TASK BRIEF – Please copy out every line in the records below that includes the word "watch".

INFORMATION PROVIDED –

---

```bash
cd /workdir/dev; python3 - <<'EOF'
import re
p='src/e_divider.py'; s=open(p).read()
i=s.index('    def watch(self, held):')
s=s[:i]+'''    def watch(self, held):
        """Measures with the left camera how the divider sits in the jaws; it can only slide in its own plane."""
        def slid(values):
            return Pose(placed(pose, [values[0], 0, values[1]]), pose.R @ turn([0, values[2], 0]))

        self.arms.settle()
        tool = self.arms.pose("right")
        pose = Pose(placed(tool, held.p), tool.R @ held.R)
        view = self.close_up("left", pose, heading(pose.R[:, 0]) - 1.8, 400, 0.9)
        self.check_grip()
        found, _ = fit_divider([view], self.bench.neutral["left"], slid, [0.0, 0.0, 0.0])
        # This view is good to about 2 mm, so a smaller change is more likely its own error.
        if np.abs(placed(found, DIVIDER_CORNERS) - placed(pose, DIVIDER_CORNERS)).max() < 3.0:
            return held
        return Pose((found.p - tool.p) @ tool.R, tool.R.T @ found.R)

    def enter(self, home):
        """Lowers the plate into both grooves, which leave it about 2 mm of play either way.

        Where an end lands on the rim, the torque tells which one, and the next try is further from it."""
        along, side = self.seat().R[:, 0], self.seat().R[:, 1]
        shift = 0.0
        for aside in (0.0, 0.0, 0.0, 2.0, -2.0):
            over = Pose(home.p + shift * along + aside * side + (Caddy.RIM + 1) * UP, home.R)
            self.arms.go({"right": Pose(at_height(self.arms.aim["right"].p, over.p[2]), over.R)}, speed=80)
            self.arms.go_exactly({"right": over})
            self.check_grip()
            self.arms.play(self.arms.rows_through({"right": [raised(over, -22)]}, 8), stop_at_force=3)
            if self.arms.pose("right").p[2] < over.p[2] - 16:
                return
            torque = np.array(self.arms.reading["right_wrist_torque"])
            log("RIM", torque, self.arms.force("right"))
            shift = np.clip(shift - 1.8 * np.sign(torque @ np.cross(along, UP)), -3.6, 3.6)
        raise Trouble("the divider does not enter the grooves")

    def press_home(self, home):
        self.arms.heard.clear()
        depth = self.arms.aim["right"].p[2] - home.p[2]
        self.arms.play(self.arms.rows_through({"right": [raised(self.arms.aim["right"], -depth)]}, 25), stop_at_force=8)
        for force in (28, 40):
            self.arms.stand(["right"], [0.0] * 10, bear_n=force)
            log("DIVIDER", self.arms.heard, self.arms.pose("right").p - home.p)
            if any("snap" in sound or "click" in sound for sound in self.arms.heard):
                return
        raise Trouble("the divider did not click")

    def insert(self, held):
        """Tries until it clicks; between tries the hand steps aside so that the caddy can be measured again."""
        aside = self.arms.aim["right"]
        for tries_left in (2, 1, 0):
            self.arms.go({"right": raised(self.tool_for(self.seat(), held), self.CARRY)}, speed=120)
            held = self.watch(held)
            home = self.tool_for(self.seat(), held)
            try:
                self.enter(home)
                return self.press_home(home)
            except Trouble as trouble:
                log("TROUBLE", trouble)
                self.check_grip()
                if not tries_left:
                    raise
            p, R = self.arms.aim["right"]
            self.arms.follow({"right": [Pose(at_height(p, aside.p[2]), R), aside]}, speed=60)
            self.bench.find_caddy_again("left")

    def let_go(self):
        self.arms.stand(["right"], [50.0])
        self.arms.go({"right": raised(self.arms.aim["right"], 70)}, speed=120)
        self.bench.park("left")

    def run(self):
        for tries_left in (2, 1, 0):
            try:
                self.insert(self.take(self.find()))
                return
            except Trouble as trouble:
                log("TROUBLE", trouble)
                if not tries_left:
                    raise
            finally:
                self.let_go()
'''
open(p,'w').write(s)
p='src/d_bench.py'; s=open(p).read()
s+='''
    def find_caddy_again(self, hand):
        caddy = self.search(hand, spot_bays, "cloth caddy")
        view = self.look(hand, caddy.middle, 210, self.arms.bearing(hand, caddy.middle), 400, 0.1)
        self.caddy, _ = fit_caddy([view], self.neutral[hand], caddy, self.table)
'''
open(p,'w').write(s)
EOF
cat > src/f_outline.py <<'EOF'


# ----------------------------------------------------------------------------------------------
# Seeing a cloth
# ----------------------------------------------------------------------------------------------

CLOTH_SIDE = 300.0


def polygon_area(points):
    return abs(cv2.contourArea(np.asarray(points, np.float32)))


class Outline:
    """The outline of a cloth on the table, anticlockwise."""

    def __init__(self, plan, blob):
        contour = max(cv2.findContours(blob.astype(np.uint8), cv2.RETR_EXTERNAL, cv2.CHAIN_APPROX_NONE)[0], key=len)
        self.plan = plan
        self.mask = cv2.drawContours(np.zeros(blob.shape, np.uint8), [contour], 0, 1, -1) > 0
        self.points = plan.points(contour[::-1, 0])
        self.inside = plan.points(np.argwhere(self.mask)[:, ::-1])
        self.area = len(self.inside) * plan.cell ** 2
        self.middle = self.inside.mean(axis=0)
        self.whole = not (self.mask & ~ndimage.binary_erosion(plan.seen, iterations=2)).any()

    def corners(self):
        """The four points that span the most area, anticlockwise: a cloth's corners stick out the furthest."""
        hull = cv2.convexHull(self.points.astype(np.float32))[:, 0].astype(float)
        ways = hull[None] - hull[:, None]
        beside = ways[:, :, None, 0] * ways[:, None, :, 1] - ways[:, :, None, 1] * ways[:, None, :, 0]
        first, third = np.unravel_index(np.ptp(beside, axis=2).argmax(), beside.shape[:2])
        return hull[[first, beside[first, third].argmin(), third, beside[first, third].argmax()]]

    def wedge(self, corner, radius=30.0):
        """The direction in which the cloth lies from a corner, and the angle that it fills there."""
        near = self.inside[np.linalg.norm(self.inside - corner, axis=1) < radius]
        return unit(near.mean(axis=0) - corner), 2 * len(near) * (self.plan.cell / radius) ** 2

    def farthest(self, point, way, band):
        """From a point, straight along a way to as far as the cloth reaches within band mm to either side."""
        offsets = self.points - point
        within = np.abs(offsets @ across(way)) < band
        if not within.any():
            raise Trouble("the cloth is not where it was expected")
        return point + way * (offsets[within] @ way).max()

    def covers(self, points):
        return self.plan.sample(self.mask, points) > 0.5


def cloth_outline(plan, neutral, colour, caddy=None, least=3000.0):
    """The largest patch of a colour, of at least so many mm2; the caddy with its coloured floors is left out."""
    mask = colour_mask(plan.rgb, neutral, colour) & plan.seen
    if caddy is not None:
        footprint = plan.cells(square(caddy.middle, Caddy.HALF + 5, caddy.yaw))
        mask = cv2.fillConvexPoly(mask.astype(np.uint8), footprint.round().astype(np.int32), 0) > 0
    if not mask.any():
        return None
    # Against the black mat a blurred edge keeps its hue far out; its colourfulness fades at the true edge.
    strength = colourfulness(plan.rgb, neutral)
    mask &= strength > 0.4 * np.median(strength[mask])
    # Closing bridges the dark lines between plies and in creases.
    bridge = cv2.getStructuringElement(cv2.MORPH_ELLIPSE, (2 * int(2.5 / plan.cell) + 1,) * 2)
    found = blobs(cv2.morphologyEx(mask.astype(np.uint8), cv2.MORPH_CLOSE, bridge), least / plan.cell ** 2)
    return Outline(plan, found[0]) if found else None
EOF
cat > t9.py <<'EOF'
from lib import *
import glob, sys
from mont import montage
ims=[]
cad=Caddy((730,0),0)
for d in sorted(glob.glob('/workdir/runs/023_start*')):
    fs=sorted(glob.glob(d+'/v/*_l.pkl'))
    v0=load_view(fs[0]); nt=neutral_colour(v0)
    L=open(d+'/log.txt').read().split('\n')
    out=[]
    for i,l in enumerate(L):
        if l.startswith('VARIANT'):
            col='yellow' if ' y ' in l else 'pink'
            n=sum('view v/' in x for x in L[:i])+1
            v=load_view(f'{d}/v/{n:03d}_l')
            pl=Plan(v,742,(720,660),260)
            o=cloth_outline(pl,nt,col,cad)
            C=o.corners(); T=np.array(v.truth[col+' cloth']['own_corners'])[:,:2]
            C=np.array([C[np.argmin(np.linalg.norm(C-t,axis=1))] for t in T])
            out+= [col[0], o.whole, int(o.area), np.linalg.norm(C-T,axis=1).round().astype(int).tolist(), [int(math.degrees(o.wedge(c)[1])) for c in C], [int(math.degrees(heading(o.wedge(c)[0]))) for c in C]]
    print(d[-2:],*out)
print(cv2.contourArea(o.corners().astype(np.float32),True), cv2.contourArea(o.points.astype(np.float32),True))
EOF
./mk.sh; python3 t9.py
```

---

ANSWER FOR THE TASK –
i=s.index('    def watch(self, held):')
s=s[:i]+'''    def watch(self, held):
            held = self.watch(held)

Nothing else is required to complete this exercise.